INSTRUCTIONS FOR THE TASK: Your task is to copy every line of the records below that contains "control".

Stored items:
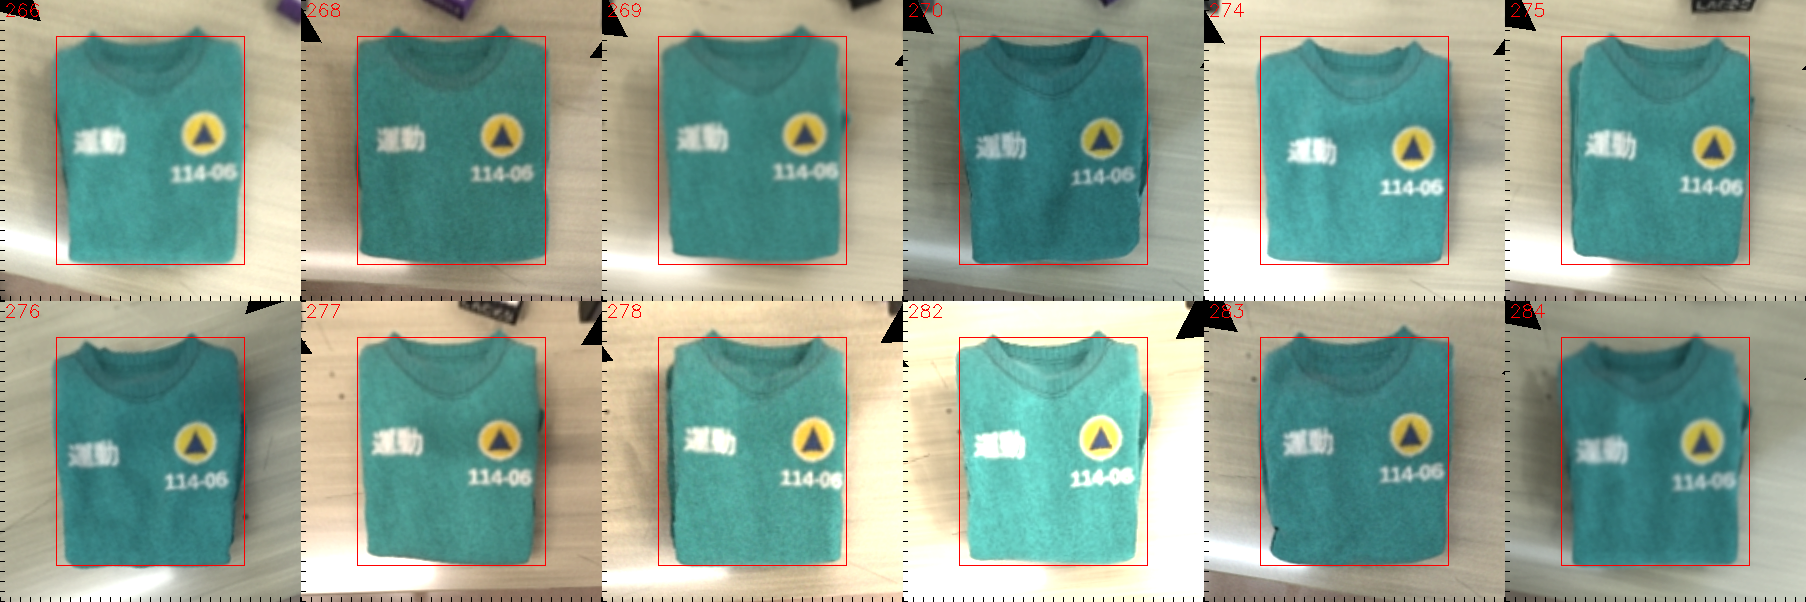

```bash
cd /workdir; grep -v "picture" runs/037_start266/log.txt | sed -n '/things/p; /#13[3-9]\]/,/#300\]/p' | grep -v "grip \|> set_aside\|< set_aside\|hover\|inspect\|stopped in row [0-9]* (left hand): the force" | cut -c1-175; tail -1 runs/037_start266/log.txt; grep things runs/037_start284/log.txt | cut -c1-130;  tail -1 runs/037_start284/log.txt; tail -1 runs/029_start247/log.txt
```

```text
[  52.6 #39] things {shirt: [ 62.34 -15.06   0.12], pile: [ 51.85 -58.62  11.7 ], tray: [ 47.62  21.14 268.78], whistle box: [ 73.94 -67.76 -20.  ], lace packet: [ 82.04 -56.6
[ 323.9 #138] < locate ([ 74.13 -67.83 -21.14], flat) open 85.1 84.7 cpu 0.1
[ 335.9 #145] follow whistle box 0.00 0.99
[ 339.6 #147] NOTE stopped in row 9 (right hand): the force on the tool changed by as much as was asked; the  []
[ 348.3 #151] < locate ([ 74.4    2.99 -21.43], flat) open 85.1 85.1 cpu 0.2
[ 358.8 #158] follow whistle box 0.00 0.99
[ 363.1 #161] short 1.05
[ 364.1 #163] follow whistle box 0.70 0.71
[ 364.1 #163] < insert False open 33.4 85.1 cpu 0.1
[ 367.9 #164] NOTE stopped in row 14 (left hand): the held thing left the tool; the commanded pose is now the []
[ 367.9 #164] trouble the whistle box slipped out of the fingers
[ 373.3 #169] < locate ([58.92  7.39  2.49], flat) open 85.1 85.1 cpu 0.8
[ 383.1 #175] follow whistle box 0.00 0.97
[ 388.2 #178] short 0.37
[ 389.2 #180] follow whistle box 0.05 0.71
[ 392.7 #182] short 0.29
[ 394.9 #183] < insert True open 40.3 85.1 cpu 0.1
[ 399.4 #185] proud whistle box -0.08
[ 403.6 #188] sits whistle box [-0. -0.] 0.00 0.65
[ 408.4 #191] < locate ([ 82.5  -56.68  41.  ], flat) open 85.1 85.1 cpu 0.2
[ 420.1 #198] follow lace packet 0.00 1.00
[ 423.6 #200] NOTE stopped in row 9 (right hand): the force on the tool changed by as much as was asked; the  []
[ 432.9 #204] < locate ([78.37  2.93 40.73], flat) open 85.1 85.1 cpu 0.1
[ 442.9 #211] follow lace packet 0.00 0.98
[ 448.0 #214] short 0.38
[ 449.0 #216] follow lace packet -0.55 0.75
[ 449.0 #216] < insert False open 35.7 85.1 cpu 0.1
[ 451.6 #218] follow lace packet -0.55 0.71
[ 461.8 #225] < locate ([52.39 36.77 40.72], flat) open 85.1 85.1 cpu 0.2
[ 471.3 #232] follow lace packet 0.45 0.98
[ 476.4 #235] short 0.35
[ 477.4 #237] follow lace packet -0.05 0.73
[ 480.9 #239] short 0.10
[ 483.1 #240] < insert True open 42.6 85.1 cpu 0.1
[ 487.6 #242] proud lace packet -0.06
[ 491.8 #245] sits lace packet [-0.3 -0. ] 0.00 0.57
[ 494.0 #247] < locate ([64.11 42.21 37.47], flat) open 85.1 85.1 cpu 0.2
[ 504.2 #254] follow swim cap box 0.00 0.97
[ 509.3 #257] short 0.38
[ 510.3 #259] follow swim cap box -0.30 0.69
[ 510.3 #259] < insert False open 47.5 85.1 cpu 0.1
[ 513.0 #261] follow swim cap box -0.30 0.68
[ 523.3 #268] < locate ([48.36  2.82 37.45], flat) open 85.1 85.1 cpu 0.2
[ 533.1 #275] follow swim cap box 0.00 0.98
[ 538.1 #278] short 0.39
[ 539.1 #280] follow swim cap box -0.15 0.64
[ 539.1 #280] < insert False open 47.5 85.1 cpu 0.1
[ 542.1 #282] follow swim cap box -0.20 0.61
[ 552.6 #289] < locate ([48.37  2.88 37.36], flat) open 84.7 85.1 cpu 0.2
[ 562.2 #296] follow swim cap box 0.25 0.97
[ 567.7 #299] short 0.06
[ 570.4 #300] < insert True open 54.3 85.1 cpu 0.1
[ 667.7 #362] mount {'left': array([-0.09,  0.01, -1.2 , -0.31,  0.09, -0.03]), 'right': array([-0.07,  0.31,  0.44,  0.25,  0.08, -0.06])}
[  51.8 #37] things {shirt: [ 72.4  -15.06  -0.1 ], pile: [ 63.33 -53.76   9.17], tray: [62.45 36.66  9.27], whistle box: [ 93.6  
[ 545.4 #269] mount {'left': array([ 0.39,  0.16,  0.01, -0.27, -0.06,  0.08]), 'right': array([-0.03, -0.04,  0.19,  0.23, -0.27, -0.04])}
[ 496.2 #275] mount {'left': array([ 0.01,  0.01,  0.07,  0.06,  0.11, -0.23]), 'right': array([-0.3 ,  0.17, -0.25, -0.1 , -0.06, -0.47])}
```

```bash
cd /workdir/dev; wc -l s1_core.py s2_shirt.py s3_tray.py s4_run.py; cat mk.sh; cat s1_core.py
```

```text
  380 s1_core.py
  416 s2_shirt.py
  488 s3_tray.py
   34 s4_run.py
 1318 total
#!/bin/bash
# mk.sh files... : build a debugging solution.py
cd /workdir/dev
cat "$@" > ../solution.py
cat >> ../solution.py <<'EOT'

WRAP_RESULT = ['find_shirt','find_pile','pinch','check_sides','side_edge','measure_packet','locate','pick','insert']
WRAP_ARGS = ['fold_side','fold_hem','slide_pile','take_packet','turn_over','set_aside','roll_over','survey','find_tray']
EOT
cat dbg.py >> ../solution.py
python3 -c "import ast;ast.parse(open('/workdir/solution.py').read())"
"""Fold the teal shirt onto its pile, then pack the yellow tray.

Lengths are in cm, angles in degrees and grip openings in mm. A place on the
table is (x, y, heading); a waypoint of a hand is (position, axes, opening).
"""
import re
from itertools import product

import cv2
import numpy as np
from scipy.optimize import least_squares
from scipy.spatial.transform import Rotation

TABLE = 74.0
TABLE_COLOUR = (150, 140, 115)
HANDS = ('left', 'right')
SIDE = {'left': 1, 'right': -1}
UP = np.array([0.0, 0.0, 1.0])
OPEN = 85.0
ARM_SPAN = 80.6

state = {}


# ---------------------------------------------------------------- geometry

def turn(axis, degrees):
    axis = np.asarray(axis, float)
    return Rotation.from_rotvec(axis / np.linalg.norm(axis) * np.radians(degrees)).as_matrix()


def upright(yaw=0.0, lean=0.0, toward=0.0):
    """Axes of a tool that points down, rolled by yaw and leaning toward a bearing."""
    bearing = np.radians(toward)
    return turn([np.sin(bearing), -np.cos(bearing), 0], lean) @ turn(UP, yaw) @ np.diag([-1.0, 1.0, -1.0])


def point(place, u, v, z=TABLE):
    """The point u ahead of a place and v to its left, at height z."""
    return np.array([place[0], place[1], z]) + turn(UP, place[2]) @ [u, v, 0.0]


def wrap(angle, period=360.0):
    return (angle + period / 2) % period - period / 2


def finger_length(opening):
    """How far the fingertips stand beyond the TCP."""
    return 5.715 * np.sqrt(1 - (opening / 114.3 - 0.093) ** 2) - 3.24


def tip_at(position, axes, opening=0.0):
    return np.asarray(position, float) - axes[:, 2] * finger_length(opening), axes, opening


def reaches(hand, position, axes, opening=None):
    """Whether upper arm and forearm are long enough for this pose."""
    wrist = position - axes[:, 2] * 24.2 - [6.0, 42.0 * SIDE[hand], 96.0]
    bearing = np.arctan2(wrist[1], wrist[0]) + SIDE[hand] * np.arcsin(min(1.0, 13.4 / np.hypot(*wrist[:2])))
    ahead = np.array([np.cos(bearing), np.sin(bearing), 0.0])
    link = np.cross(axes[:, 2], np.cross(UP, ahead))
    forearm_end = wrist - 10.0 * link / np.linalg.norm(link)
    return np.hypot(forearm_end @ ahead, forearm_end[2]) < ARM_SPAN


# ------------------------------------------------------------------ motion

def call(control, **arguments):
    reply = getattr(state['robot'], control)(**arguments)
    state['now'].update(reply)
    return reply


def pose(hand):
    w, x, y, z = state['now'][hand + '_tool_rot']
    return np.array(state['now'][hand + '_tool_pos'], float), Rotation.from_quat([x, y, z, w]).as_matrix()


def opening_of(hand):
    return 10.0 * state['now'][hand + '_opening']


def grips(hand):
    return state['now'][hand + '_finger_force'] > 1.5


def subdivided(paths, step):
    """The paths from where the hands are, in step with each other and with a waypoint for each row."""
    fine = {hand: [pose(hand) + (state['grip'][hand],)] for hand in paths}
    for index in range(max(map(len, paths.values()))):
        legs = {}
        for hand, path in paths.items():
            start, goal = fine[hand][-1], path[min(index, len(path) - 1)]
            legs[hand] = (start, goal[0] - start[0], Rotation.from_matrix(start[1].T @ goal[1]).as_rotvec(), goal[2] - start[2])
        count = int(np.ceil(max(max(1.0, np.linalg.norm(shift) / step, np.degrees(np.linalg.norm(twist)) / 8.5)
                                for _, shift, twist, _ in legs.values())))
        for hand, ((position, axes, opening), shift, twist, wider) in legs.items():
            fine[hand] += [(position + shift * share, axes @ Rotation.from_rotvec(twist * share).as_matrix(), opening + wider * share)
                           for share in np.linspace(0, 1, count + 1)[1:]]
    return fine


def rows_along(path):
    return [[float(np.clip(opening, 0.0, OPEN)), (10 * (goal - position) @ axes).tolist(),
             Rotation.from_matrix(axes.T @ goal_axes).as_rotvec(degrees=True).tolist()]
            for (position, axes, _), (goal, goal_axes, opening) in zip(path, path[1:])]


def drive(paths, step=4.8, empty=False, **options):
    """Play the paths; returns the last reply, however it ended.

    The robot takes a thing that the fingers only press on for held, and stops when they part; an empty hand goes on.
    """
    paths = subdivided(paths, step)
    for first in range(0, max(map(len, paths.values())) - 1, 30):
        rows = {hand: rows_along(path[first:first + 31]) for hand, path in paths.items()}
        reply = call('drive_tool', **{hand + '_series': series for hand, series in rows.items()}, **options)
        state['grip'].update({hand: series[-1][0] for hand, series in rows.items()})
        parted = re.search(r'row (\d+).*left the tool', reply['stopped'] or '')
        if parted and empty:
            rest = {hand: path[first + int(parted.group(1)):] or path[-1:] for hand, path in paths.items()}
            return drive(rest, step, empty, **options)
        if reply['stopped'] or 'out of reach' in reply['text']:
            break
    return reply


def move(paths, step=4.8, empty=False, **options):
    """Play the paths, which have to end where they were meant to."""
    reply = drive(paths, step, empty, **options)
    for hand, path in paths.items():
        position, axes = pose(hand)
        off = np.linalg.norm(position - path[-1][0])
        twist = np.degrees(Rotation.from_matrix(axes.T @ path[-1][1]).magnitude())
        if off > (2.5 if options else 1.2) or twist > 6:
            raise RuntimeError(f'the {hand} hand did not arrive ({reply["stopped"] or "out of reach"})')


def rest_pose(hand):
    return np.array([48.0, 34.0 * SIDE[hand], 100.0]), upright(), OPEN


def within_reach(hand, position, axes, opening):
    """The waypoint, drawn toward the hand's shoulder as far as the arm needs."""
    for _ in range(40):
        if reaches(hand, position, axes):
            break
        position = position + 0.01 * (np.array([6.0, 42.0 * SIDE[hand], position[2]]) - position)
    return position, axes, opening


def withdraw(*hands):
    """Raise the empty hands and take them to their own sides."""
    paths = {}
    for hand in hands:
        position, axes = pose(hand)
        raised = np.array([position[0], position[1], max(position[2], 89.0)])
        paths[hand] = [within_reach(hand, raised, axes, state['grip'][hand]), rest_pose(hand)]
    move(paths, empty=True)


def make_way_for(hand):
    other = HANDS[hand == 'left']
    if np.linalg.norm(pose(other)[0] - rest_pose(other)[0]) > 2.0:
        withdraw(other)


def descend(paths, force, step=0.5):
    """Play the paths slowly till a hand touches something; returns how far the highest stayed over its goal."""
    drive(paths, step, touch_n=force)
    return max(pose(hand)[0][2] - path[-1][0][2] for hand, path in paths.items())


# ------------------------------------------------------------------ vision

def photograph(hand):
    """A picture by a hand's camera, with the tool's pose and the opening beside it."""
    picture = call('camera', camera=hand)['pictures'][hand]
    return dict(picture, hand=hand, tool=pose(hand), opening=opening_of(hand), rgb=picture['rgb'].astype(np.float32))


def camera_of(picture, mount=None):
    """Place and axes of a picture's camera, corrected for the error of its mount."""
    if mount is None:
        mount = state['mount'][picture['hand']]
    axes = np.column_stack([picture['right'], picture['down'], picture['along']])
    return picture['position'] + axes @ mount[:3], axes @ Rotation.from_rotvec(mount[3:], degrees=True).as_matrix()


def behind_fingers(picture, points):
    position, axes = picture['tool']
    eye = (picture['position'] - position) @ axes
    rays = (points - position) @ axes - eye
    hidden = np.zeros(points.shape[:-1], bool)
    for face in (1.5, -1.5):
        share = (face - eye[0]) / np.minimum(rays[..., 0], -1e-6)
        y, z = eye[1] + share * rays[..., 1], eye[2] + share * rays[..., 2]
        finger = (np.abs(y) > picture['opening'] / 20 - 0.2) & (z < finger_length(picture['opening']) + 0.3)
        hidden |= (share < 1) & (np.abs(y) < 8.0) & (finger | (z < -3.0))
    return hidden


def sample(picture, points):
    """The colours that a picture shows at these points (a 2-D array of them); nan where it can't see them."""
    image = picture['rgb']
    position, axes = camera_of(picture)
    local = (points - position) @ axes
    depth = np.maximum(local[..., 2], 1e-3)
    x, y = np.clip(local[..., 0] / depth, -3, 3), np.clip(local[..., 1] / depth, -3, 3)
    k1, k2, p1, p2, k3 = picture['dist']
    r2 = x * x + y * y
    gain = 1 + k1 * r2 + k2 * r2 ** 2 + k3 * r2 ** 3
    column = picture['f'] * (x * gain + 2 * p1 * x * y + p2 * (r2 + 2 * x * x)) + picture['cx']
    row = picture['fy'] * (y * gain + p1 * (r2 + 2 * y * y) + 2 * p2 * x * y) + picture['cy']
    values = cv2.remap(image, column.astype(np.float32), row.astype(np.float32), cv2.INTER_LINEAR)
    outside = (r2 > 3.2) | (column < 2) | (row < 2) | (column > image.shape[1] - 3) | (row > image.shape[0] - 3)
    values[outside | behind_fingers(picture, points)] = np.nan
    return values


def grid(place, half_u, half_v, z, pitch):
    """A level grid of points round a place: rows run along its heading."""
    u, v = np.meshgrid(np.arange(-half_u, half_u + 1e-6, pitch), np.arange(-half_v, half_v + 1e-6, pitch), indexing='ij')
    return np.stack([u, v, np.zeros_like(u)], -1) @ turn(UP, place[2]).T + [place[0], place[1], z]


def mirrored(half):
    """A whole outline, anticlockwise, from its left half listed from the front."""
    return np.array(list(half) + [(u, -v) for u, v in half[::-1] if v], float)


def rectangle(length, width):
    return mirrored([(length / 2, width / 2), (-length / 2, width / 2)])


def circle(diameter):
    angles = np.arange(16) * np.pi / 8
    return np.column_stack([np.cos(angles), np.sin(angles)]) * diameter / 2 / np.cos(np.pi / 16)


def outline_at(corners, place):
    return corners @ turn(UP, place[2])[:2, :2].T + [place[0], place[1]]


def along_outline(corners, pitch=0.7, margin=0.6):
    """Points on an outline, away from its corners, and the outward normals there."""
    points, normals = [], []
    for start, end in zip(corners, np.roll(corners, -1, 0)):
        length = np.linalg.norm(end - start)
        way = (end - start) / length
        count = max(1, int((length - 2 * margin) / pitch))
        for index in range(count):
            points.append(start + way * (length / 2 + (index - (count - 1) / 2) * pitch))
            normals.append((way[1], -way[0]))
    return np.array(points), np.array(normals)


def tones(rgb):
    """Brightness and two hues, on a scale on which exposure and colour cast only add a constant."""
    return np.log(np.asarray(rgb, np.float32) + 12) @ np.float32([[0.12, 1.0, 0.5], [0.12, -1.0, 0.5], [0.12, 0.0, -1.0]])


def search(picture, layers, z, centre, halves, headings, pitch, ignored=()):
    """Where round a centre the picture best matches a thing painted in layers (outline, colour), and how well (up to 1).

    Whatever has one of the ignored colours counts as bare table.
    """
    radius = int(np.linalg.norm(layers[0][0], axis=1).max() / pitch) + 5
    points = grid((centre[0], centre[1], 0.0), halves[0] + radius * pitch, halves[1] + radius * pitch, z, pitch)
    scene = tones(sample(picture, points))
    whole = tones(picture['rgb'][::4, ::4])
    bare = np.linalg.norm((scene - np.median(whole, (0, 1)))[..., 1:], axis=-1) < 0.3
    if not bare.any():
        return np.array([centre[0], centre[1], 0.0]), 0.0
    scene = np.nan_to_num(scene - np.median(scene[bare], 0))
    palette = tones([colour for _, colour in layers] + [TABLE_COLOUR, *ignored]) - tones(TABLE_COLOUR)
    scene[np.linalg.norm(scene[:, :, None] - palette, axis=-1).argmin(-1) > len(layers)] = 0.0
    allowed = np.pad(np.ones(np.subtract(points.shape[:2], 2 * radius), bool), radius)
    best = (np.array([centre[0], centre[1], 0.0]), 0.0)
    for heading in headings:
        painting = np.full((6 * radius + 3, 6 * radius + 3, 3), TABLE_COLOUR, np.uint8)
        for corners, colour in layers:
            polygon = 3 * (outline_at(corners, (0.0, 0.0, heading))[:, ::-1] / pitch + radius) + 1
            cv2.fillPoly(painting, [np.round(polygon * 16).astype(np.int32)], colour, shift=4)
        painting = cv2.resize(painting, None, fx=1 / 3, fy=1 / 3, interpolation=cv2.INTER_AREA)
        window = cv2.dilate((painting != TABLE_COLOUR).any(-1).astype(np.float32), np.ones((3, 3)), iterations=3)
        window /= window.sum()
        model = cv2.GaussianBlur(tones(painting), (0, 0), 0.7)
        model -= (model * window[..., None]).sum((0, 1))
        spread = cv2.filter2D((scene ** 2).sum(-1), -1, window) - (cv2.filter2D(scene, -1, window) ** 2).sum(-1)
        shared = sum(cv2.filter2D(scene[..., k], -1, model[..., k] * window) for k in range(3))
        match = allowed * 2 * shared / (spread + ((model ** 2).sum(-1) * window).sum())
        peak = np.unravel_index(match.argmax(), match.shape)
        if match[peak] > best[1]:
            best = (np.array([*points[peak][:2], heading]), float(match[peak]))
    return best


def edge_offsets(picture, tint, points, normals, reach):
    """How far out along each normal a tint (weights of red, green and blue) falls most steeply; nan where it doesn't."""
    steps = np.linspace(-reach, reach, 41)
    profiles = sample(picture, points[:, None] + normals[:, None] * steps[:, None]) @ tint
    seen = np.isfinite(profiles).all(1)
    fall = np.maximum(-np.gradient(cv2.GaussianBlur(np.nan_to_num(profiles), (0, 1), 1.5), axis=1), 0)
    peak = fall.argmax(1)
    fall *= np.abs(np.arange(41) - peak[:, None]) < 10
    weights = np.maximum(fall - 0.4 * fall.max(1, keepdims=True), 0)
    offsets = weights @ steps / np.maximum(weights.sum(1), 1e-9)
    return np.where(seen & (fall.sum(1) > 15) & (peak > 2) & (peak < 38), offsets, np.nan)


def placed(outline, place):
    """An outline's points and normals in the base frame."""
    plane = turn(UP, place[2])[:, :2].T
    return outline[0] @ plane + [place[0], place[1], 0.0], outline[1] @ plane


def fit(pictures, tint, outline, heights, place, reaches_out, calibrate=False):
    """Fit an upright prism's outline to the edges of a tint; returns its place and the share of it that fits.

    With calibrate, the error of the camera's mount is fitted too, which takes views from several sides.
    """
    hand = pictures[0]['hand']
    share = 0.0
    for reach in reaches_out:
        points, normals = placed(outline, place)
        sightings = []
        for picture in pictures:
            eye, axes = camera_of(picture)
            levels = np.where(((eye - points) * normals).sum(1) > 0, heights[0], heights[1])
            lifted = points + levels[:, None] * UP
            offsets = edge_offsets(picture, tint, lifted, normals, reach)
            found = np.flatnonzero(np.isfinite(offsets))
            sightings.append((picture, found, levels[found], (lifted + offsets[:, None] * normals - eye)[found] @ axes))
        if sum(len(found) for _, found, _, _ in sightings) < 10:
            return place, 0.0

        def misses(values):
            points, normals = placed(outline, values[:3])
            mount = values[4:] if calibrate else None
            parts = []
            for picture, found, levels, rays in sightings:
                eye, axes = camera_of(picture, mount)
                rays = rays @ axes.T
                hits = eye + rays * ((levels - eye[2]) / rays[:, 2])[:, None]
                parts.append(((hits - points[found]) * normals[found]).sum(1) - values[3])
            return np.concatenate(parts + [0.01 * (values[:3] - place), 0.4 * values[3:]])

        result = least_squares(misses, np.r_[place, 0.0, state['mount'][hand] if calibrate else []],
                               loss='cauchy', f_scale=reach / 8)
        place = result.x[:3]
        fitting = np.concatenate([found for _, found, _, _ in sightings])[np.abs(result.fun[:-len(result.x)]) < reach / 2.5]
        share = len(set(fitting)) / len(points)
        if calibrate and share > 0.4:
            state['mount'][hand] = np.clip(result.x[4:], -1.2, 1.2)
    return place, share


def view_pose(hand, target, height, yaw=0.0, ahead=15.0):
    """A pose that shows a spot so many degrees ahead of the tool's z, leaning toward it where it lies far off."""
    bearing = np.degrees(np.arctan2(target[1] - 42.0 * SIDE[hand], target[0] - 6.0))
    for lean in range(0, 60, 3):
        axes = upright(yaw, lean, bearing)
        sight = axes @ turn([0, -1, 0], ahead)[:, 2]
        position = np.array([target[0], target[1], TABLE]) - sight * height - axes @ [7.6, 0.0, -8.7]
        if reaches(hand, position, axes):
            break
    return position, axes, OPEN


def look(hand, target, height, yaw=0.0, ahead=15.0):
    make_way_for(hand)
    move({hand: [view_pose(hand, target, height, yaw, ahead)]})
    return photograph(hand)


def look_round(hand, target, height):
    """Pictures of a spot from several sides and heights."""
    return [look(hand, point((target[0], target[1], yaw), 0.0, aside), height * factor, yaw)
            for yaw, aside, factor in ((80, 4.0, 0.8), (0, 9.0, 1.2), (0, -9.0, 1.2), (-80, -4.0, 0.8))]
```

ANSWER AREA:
def call(control, **arguments):
    reply = getattr(state['robot'], control)(**arguments)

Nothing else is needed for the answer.